I’ve been handed another assignment to cover a stock I’ve never heard of. Apparently, Gevo (NASDAQ:GEVO) specializes in next-generation zero-carbon-emission fuels for planes, trains and automobiles — I made that last part up because I love John Candy movies — and is a business I ought to know about. More importantly, GEVO stock is up more than 90% year-to-date.
As Charlie Sheen’s character said in Wall Street, “It’s a comer.”
So, as is my practice with newbie stocks, I like to go back to the beginning to see if there’s anything that stands out.
By the end, I’ll decide if it’s worth covering in the future or if it’s ready for the dustbin of history.
GEVO Stock Went Public at $15
According to page 10 of its February 2011 initial public offering (IPO) prospectus, Gevo was founded in June 2005 as Methanotch Inc. It changed its name to Gevo less than a year later. I can’t seem to find a reason for the name change, but more than 15 years later, it’s not material to the story.

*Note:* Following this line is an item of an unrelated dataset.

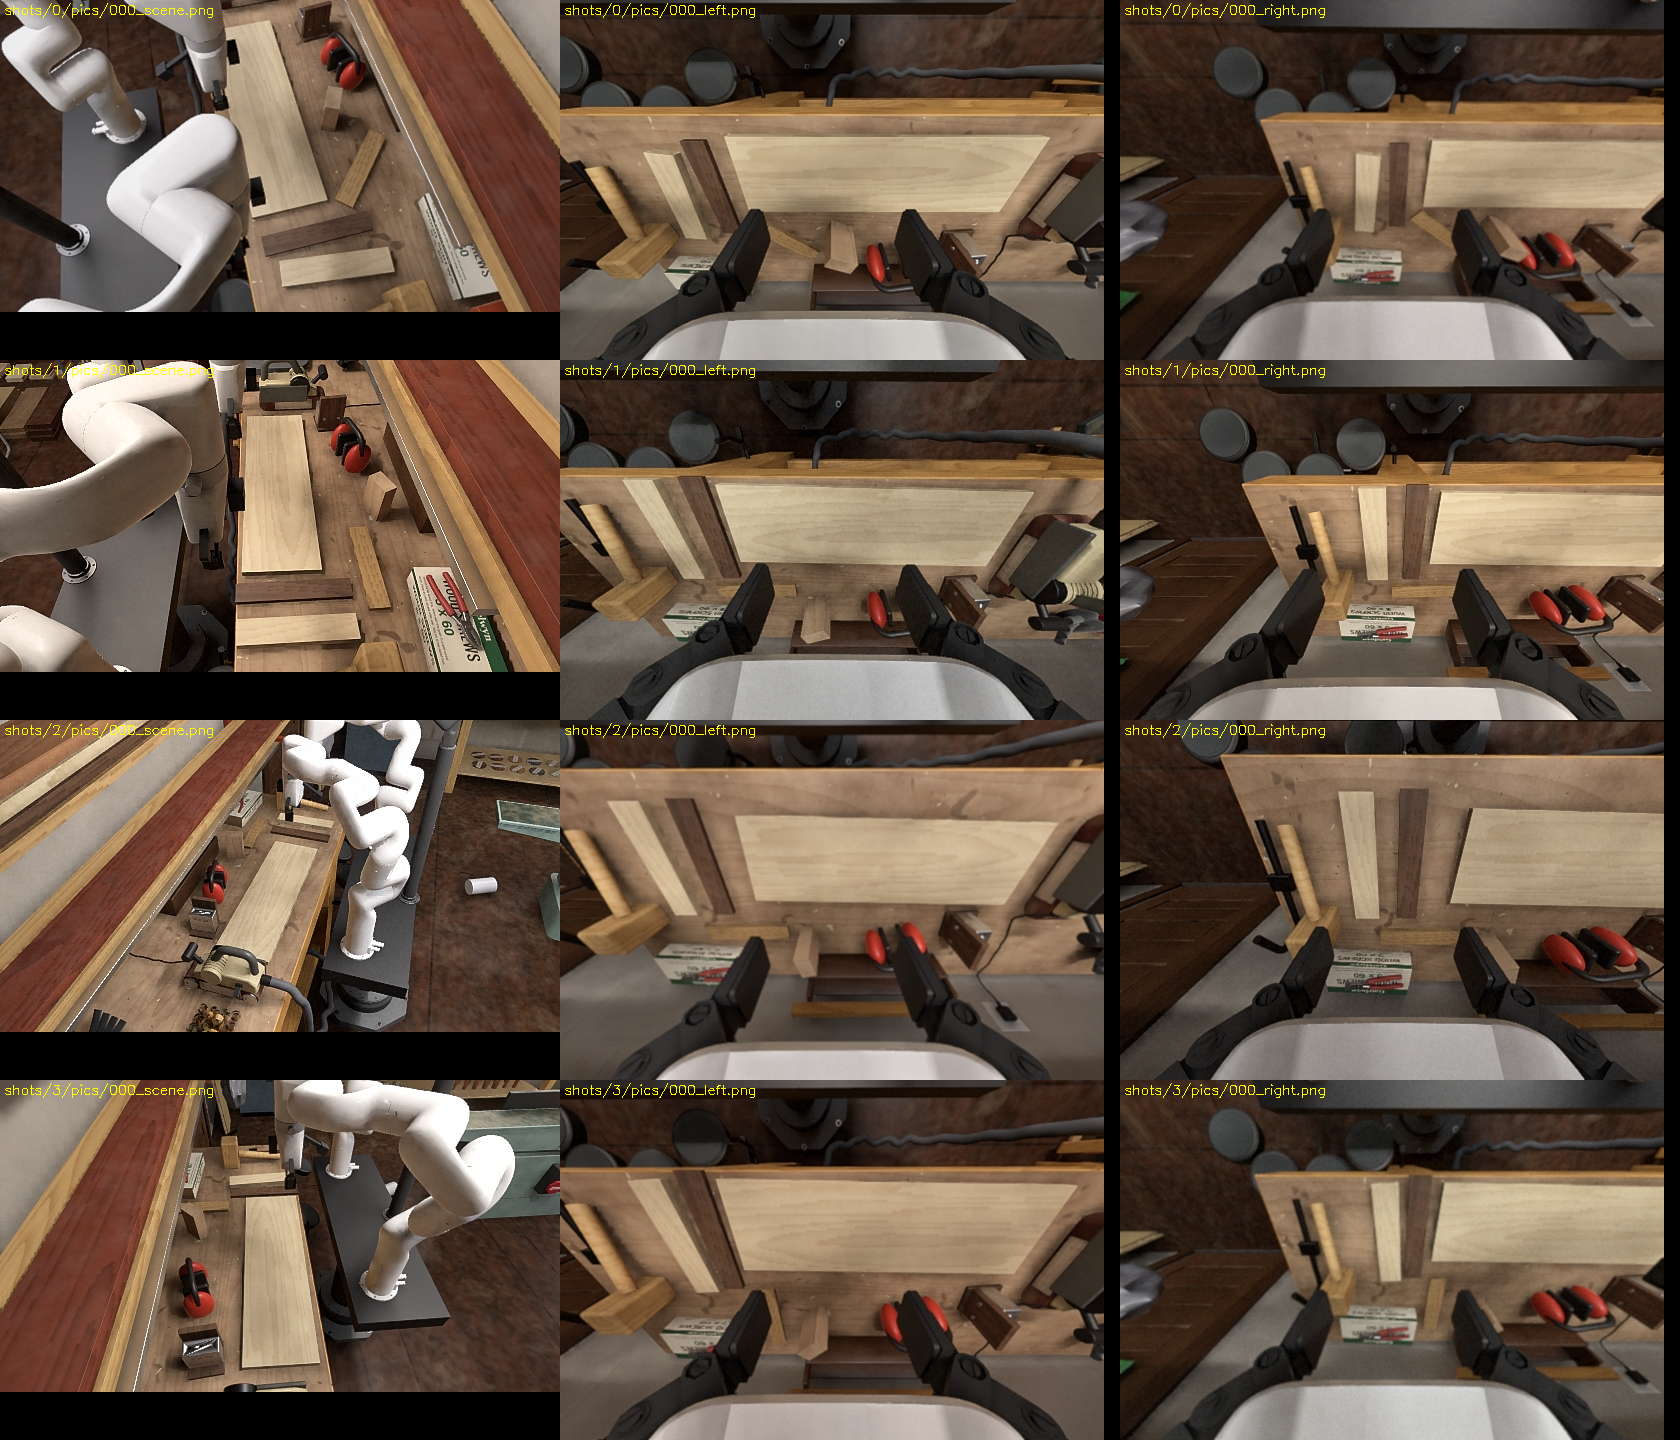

Anyway, the company sold 7.15 million shares in its IPO, bringing the shares of GEVO stock outstanding to 24.64 million. Based on a market capitalization of $370 million, pro forma cash of $118 million, and $19 million in total debt, it had an enterprise value of approximately $271 million.
Fourteen years later, its enterprise value is $1.72 billion, a compound annual growth rate of 20.3%. Not bad indeed. Let’s look next at the revenues.
In 2010, Gevo had sales of $16.4 million and an operating loss of $38.5 million. Over 90% of its revenue was from the sale of ethanol. So, ostensibly, it was in the biodiesel business.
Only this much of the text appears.